British Airways owner launches £600m bond backed by aircraft

City A.M. Reporter
BRITISH Airways (BA) launched a £603m asset-backed bond yesterday, the first from a UK airline using new planes as collateral, a year after it was forced to cancel a debt issue backed by landing slots and US routes due to lack of demand.

BA, owned by International Airlines Group, said the bonds, or enhanced equipment trust certificates (EETCs), were backed by 14 Boeing and Airbus planes due for delivery over the next year.

EETCs are a common form of financing for North American airlines, with US Airways raising hundreds of millions of dollars through them in recent years.

Enrique Dupuy, IAG’s finance chief, said the issue marked a “strategic milestone” for the group, which has long been looking to diversify its sources of funding.

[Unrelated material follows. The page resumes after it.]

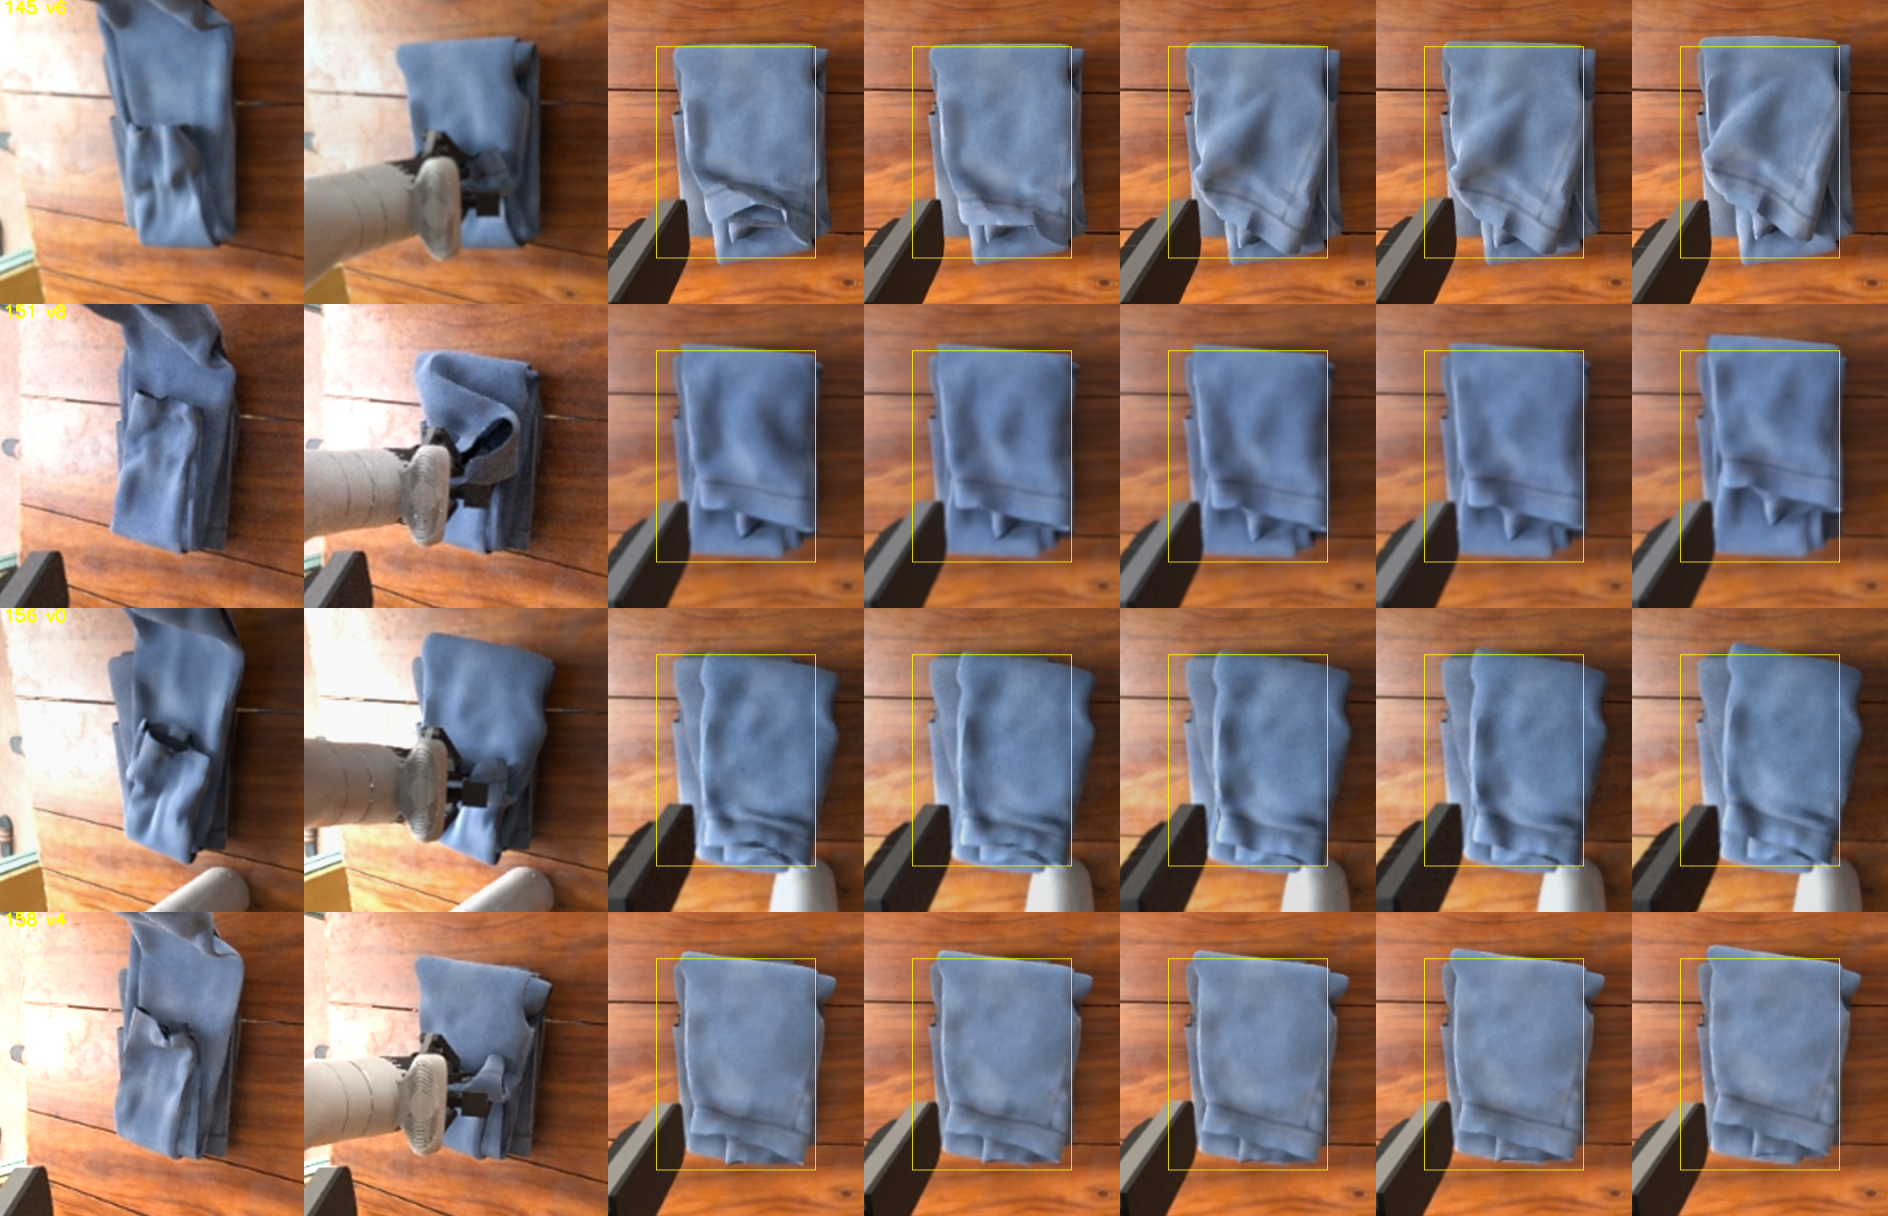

Last year’s cancelled bond – backed by take-off and landing slots at London’s Heathrow airport, routes between London City Airport and JFK in New York and two leased Airbus planes – was to have raised £250m.

This year, however, IAG successfully raised €390m (£331m) through a convertible bond to help to fund the purchase of Spanish low-cost carrier Vueling.

“BA is in the midst of its fleet renewal and while this bond issue will help finance that, what IAG really wants is to diversify its forms of financing,” said BPI analyst Guilherme Macedo Sampaio. The EETC will cost BA some £29.2m, he said.

BA said the EETC’s class A bonds have an annual coupon, payable quarterly, of 4.625 per cent, while the class B bonds have an annual coupon, payable quarterly, of 5.625 per cent.